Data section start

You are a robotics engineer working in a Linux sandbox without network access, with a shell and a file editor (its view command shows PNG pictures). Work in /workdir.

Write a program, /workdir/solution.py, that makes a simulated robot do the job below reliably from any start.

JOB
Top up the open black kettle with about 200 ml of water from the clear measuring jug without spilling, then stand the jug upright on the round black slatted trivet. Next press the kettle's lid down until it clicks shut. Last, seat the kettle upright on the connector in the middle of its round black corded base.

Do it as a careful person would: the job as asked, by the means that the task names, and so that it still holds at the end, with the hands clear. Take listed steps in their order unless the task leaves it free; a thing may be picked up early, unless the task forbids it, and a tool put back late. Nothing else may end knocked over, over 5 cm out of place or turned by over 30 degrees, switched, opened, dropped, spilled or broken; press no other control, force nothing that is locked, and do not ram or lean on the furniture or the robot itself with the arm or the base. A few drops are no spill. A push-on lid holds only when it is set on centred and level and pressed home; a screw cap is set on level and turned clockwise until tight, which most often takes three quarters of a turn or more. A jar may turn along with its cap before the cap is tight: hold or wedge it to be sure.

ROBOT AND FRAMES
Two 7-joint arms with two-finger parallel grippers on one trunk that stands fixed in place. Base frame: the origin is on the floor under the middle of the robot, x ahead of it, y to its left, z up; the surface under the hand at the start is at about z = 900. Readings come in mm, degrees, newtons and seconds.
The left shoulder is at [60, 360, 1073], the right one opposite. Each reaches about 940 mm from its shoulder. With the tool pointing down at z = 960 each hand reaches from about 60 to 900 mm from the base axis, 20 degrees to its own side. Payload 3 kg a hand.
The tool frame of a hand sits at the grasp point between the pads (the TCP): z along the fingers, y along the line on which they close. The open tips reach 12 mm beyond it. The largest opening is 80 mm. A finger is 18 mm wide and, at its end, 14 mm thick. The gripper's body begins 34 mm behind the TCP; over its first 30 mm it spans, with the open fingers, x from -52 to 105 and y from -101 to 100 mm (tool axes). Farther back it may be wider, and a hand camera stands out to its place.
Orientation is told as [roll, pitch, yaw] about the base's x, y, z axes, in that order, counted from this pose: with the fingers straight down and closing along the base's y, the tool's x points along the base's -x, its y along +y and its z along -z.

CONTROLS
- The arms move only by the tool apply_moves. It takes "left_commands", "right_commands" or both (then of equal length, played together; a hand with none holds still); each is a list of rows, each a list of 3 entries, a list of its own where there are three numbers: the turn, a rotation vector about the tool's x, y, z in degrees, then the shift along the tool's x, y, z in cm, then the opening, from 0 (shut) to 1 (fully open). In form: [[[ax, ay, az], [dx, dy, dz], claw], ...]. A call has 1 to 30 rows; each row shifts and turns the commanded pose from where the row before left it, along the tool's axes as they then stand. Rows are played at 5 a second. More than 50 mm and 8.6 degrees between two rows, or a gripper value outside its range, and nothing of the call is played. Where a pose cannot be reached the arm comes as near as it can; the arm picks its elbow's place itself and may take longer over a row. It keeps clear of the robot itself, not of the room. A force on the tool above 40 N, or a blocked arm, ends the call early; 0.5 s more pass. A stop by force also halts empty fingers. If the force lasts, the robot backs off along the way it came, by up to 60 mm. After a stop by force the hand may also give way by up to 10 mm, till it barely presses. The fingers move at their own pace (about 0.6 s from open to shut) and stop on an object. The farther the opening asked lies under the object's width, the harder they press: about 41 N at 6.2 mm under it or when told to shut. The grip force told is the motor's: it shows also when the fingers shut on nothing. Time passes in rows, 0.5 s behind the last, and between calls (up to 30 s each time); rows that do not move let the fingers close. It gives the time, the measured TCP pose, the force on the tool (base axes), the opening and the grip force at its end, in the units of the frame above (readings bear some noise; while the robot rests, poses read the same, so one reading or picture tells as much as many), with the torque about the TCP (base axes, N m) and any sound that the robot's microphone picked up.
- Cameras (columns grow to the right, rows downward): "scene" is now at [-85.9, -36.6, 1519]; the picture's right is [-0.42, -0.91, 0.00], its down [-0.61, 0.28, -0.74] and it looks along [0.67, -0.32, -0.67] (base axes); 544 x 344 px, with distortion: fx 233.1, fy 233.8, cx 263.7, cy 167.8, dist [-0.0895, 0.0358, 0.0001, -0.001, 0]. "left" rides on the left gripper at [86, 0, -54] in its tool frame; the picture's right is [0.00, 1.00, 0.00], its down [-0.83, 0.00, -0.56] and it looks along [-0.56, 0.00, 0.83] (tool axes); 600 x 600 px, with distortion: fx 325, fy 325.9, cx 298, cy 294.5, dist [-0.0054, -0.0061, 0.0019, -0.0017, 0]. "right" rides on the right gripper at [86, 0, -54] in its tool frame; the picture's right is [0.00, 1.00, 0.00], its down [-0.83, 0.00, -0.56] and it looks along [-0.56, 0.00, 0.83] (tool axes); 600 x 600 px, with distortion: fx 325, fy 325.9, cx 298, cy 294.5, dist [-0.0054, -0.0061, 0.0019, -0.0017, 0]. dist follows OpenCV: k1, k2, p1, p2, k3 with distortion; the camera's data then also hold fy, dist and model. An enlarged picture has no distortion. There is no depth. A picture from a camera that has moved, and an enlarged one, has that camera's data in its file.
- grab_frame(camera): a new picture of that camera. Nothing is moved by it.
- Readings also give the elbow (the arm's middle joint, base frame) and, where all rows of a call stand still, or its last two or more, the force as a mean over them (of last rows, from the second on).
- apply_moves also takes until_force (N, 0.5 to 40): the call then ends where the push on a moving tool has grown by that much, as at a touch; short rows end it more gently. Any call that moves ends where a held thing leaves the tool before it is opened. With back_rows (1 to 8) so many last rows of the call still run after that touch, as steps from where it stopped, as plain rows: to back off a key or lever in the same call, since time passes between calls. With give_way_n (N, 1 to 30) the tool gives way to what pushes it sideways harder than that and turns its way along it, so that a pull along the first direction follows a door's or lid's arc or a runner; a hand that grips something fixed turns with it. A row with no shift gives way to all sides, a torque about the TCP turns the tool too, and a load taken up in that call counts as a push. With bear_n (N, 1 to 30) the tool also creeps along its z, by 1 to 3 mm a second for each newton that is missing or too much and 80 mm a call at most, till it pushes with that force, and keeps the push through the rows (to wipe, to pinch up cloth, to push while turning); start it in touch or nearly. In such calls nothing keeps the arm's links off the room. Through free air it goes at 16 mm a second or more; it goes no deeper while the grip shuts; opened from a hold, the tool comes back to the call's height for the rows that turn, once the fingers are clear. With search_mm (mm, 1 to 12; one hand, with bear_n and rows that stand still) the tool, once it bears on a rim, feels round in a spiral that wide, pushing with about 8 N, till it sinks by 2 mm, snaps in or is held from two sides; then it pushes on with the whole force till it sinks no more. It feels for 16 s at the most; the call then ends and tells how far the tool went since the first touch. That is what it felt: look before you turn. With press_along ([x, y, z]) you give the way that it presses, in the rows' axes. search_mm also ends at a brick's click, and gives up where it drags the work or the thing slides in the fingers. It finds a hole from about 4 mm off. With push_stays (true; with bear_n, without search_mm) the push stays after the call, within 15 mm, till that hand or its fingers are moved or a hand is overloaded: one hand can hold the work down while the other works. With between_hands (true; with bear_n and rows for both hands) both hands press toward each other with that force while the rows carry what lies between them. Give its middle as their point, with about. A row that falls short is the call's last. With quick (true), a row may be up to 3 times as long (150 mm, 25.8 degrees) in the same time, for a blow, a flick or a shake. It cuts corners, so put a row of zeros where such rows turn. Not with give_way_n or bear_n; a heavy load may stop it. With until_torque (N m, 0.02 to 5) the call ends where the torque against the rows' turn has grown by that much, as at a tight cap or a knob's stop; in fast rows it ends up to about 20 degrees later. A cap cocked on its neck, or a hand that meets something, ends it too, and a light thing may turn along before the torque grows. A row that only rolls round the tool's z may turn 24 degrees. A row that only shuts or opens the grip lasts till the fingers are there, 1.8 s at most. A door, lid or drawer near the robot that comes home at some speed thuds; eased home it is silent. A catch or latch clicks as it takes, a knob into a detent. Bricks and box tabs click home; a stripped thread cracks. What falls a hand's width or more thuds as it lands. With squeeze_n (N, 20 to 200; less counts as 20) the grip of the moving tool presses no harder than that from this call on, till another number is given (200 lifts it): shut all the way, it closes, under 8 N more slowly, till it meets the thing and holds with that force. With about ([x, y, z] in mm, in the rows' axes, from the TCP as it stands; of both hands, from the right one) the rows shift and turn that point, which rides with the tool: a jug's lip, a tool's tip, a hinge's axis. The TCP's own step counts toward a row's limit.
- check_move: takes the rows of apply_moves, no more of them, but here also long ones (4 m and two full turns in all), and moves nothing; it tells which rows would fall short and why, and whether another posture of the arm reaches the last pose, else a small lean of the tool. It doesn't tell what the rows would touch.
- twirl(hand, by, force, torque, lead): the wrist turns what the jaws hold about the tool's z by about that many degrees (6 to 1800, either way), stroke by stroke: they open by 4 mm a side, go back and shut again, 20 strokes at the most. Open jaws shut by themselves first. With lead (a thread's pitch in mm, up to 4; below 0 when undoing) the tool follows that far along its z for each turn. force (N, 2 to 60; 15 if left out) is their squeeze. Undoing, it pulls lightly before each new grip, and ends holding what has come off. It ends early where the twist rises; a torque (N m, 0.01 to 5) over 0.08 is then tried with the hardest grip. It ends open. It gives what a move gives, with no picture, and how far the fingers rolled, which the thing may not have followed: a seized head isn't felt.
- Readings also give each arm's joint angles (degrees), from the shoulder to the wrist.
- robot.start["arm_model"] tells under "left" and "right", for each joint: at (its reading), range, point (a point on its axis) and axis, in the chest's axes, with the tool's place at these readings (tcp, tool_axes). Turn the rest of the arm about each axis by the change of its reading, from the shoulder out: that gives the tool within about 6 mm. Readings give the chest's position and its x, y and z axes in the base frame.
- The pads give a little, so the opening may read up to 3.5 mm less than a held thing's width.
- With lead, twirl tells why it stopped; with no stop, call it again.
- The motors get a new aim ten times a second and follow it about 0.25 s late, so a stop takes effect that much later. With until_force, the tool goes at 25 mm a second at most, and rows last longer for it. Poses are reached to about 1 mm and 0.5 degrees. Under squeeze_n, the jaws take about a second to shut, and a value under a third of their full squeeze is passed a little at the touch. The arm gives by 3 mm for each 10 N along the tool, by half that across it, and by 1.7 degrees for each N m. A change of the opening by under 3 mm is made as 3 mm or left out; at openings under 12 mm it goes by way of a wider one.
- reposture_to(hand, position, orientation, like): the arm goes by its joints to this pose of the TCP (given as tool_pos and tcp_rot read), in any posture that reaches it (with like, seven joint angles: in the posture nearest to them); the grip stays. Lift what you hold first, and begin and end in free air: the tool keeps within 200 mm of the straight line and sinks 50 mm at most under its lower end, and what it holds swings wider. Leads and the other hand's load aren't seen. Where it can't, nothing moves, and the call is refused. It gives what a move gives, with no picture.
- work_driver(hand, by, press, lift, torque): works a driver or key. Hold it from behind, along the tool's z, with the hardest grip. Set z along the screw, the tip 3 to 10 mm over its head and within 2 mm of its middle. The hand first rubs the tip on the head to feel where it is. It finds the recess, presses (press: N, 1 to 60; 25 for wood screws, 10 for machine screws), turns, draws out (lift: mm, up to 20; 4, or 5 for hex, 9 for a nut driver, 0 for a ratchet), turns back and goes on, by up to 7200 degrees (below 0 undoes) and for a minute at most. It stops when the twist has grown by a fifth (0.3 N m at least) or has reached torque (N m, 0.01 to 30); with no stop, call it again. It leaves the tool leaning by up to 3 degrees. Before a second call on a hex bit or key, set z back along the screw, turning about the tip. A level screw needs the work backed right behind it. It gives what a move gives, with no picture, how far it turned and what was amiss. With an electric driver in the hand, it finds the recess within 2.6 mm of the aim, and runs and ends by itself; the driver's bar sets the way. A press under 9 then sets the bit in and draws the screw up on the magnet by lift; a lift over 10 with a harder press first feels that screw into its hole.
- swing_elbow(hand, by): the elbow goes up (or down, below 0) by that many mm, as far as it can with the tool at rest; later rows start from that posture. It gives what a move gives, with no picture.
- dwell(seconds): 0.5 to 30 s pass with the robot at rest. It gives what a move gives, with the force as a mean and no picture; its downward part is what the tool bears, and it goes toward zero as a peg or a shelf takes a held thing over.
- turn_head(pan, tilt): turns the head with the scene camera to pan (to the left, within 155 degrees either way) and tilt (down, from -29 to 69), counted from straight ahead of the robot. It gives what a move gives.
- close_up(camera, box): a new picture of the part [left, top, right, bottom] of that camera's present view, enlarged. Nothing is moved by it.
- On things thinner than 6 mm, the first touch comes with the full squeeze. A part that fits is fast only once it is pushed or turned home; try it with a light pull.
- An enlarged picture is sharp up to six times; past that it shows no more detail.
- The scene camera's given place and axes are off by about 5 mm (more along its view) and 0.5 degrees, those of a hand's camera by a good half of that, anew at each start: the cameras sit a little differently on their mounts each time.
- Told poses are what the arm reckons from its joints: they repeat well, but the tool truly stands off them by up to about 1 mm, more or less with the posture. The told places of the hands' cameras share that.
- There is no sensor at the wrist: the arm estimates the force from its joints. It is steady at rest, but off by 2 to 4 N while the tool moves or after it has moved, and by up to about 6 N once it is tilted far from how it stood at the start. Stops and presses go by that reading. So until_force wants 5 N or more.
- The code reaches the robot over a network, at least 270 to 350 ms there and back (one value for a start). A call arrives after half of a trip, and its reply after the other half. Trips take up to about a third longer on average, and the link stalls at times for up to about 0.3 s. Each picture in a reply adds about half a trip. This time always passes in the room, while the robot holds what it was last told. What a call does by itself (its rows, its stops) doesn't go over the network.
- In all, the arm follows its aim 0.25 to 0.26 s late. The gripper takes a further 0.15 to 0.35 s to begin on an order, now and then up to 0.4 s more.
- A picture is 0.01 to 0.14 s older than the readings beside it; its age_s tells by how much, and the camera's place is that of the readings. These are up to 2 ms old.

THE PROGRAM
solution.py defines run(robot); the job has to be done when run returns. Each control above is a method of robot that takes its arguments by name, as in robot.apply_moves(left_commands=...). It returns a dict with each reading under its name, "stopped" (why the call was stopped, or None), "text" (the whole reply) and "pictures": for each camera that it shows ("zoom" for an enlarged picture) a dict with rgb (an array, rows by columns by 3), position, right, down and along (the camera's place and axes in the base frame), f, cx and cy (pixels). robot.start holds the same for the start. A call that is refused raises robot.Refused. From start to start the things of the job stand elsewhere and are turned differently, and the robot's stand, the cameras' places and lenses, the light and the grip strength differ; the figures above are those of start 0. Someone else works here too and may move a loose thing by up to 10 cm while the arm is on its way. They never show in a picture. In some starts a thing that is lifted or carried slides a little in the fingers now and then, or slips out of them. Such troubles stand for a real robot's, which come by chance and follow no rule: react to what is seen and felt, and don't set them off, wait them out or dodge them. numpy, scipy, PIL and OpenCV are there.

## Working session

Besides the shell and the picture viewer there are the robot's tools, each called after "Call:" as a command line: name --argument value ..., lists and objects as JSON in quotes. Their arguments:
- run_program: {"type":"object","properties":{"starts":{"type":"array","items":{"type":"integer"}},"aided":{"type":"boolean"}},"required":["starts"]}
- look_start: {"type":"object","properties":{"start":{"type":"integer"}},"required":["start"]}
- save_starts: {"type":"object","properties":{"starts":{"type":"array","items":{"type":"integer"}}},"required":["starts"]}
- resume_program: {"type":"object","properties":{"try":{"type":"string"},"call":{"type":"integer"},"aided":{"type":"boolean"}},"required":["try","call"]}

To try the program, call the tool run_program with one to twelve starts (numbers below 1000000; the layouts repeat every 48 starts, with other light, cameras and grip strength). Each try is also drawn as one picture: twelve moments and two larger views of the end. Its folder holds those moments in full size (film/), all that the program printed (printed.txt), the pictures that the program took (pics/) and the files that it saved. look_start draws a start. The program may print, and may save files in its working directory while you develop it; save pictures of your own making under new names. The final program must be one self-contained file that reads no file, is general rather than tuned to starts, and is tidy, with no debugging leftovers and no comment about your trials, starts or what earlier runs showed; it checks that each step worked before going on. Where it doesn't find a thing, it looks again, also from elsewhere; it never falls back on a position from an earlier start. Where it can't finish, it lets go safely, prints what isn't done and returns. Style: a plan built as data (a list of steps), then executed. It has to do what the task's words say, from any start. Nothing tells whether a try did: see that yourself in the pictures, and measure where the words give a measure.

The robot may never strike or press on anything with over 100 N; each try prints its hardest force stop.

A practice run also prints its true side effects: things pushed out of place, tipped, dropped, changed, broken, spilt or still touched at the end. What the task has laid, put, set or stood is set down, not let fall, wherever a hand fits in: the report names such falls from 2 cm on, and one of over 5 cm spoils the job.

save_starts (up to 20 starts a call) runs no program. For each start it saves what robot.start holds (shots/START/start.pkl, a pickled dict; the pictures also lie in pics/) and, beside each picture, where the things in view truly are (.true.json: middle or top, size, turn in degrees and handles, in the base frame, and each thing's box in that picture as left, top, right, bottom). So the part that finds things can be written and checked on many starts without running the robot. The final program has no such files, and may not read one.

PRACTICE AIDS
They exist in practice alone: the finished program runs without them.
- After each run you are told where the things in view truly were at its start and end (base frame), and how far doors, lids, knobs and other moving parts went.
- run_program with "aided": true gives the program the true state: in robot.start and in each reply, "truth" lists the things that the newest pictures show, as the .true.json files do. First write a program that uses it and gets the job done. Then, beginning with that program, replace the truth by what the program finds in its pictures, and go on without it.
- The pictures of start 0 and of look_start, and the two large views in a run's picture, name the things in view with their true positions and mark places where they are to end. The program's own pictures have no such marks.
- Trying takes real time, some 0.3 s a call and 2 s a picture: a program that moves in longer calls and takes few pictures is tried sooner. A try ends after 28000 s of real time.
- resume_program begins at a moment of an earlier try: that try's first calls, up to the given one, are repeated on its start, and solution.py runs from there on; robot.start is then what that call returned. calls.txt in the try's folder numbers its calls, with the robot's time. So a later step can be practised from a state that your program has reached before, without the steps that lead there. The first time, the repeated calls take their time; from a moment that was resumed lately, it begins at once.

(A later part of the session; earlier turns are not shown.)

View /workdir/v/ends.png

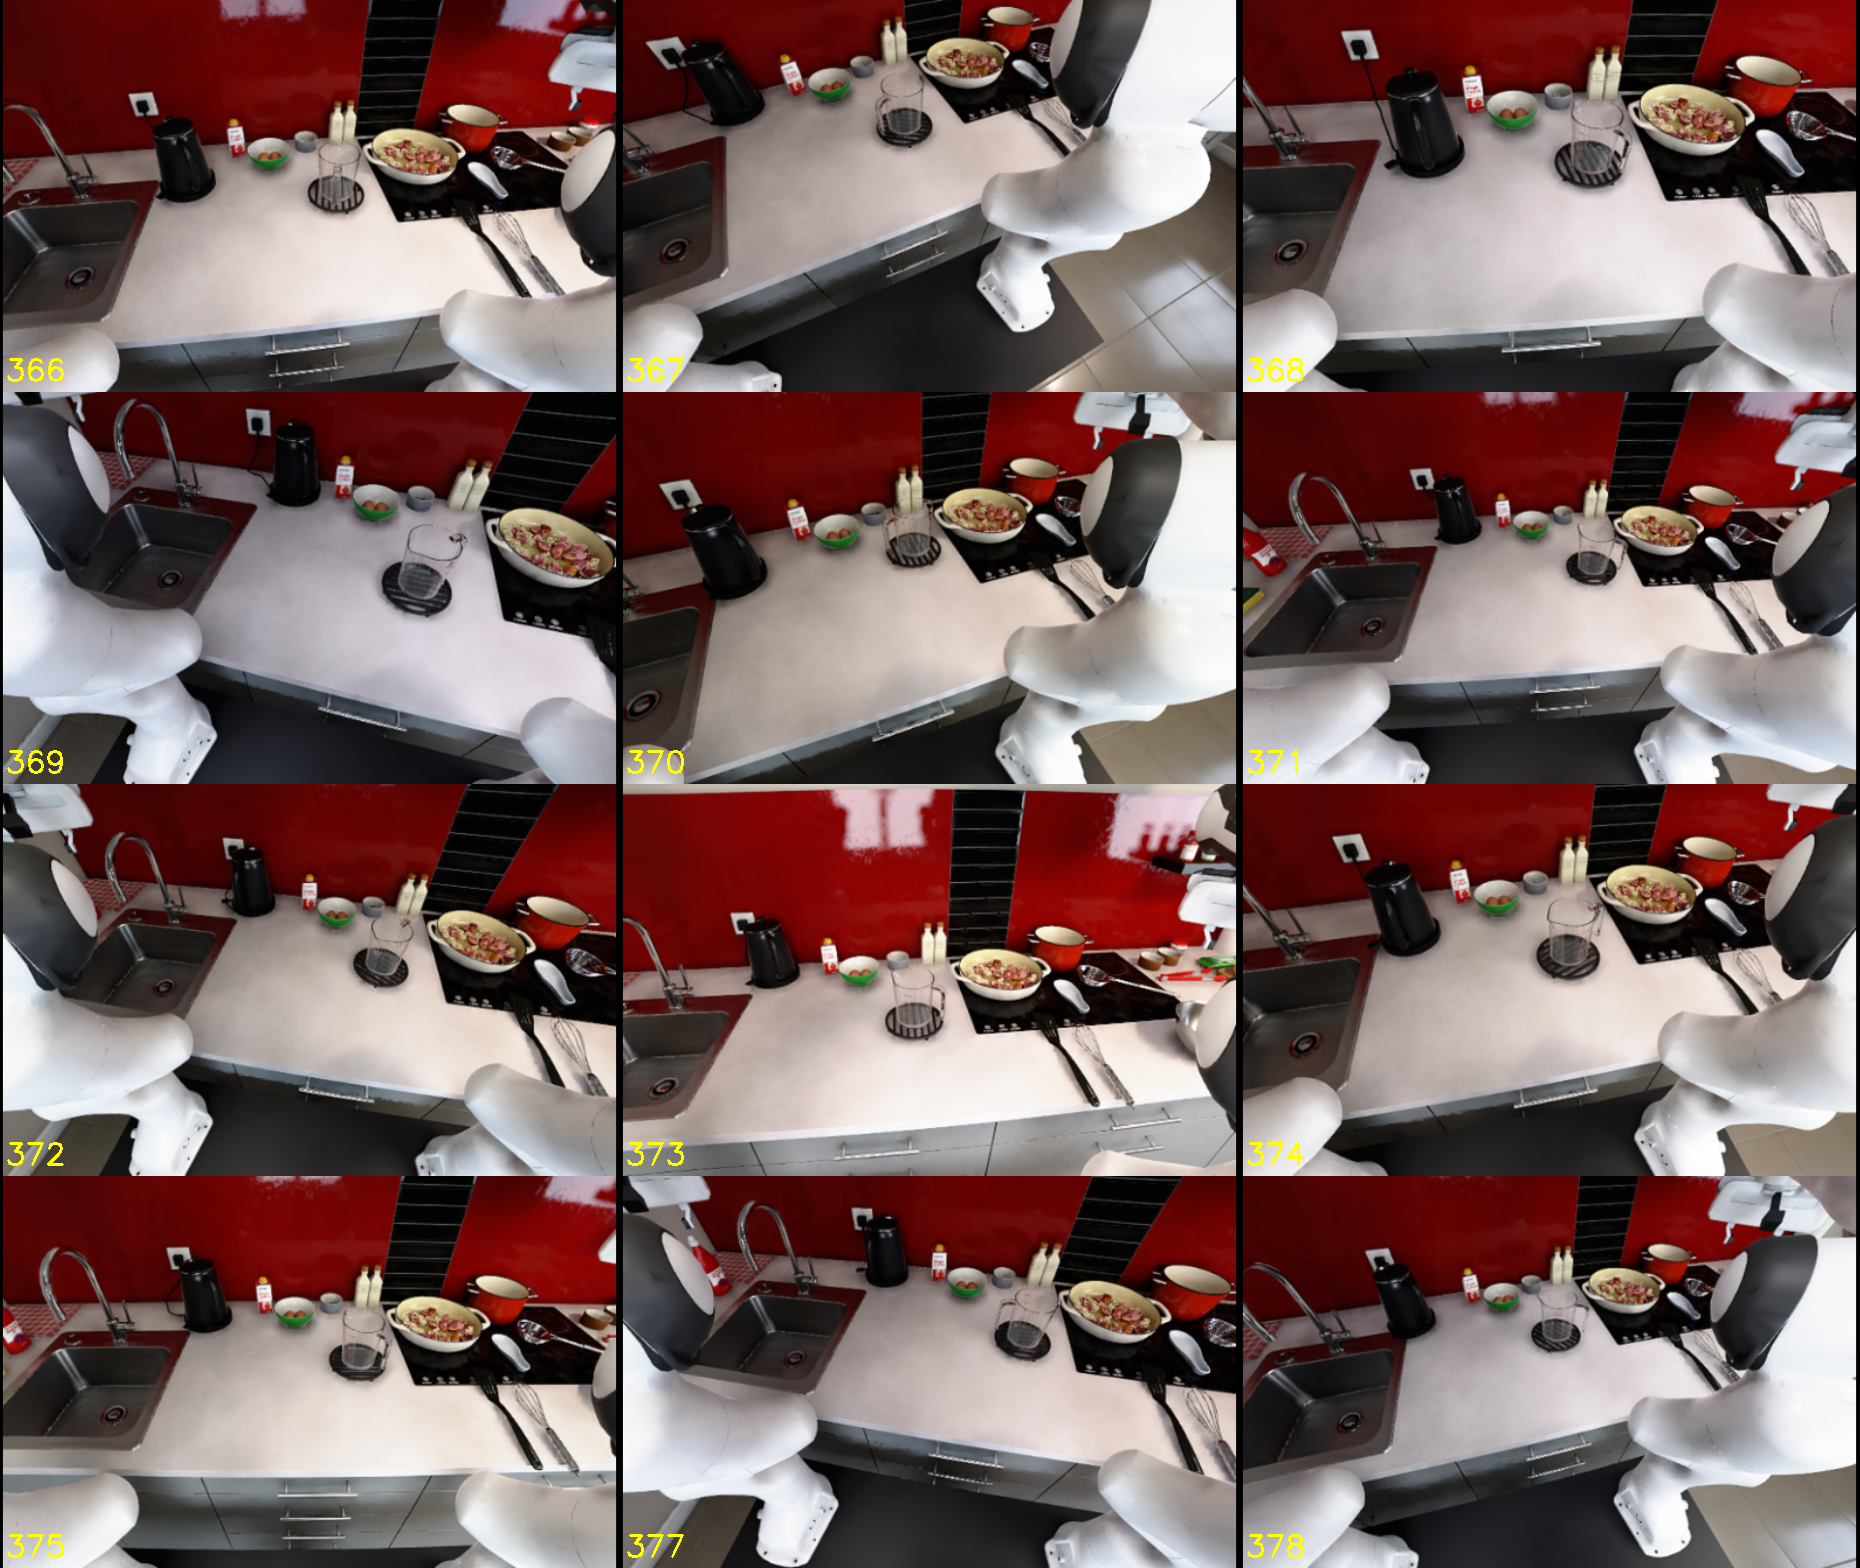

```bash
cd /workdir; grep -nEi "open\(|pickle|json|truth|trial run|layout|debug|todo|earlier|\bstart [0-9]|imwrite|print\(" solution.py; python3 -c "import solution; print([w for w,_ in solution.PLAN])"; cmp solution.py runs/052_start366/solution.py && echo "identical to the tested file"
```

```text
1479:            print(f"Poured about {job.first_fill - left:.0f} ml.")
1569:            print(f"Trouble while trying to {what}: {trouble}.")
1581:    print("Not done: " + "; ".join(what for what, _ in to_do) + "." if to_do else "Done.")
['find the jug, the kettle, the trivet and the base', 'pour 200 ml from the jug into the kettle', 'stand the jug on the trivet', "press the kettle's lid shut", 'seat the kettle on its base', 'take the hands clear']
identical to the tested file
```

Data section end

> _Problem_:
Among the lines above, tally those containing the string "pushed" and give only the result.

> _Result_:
2